1RPC
Web3 relay that protects users from the exposure and harvesting of their personal metadata.
RPC serves as the gateway that unites off-chain users with the on-chain universe. As data, including queries and transactions, pass through this gateway, machine-level metadata, such as IP addresses, device information, and timestamps, are appended, making them transparent to providers.
The rise in Account Abstraction adoption has broadened visibility into the intent of UserOps, which are the potential state transition pathways implemented to execute user transactions. Providers can now identify these intentions and assist with transaction finalization and delivery.
Currently, the combination of intent and transaction accounts only form a marginal portion of the requests coursing through RPC. The majority of requests are merely queries or "signals" showing your latent activity related to a specific wallet or smart contract. As AI improves in prediction, these "signals" expose potential vulnerabilities to providers keen on predicting your future intentions or transactions. This scenario echoes the Web2 environment, notorious for enormous data harvesting and collection by centralized entities.
1RPC harnesses secure enclaves as an RPC proxy between clients and RPC providers. This system ensures robust integrity and privacy, guaranteeing that no metadata will be stored by the operator nor communicated to the RPC providers. Anyone can validate this guarantee through an attestation process that evaluates the complete stack of hardware and software implemented in the system.
1RPC has protected over 20 billion relays and has over 10 million monthly active users , with a one-click connection supporting 50+ networks.

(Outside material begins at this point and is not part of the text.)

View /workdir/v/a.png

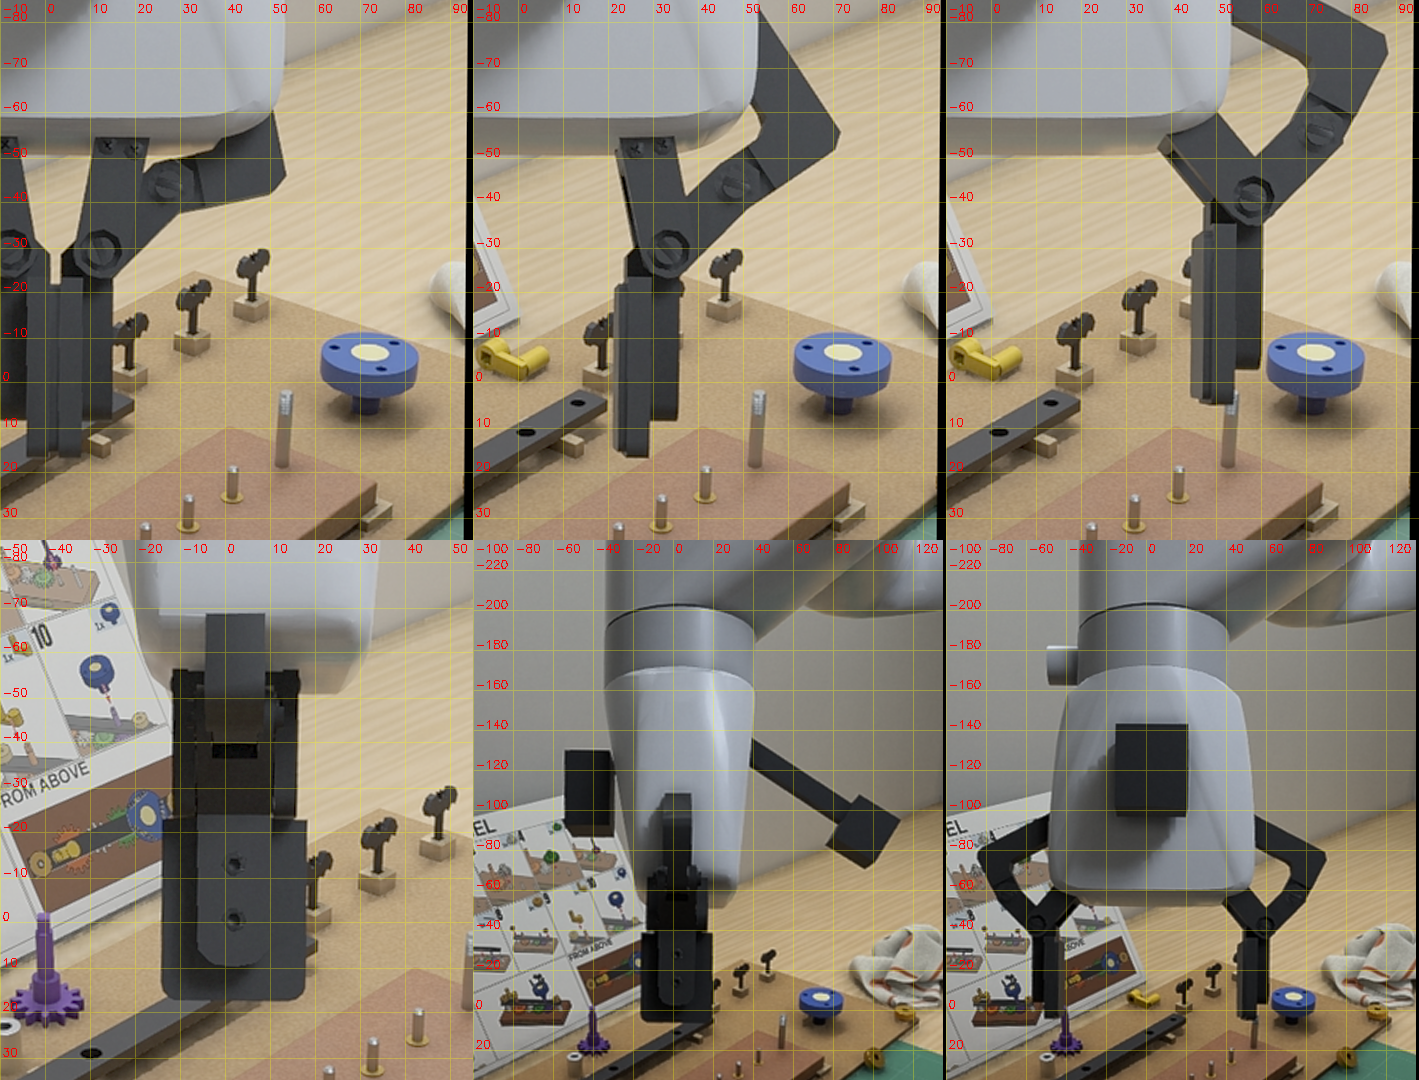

Private RPC Relay vs. Self-hosting Node
The primary cause of RPC privacy issues is the escalating reliance on RPC providers as opposed to utilizing self-hosted blockchain nodes, a more decentralized approach. The growing complexity and burgeoning costs associated with owning a blockchain node, be it an extensive full node with a complete set of data or a lightweight node housing only the latest data, have largely contributed to this trend.
Given that all data is stored and managed locally, the risk of metadata exposure is mitigated. Although metadata may still be revealed to other peers via transaction broadcasting, this risk is considerably less than direct connections to endpoints of centralized RPC providers.
Since only a select number of users possess the ability to self-host nodes, a relay model has been introduced. This model provides a more pragmatic and economical solution to users. From a user’s perspective, there is little to no difference between employing a RPC relay and connecting directly to RPC providers. The relay operates with full transparency in transmitting payload information (minus metadata) and only introduces minuscule overhead by adding one more step in the connection process.
RPC Relay with and without Secure Enclave
Numerous open-source implementations of RPC relays exist, many of which support JSON-RPC, a widely adopted RPC standard by many blockchains. In addition, they also support generic HTTPS, WebSocket, and several others. Establishing an RPC relay service that assures users no data will be collected is certainly achievable. However, this traditional model lacks a measurable and provable guarantee that users can verify.
A considerable enhancement would be to run the relay within a secure enclave. This type of technology, used to protect sensitive personal information on mobile phones, is often referred to as TEE or Trusted Execution Environment in server-side applications. By leveraging Secure Enclave technology, several vital properties beneficial to RPC users can be achieved:
End-to-End Encryption: This allows for an industry-standard TLS connection to be established between the user and the enclave, as well as between the enclave and the RPC providers, without compromising the secure protections that prevent network-level eavesdropping.
Code Integrity and Zero Tracking: The code executed within the secure enclave can be measured and demonstrated to users with high verifiability, thus ensuring strict adherence to the privacy-preserving design of the RPC relay. When coupled with full attestation from open-sourced software or hardware implementations and reproducible builds, users can be confident that they are connecting to a genuine RPC relay.
Private Execution: The handling of user requests cannot be monitored by the relay node operator because the secure enclave provides an isolated execution environment. This ensures that even a malicious operator cannot view the execution or read the memory region that holds the sensitive data for each request.
Attestation Enabled by Automata 2.0
The implementation of Private RPC Relay requires two main types of attestations.
Attestation on Software Build
The build has to create a reproducible MRENCLAVE
value when rebuilding the code in a base builder docker hosted in AWS Nitro Enclave. Find more details in TEE Compile.
Because the whole compilation is reproducible and the attestation is provided by the builder docker which is already attested by the AWS Nitro Enclave, we leverage the root of trust from the AWS Nitro Enclave and choose optimistic attestation, which does not provide a challenge method during this attestation.
Attestation on Hardware
Currently, 1RPC is hosted in Azure, which uses Intel DCAP to complete the TEE attestation, ensuring that the hardware execution environment and the running code are matched as expected.
Since the Intel DCAP Quote verification is quite complicated and will incur significant gas fees, we choose to use consensus-based attestation which invites certain trusted parties' attestors to validate the correctness of the quote uploaded by the 1RPC server.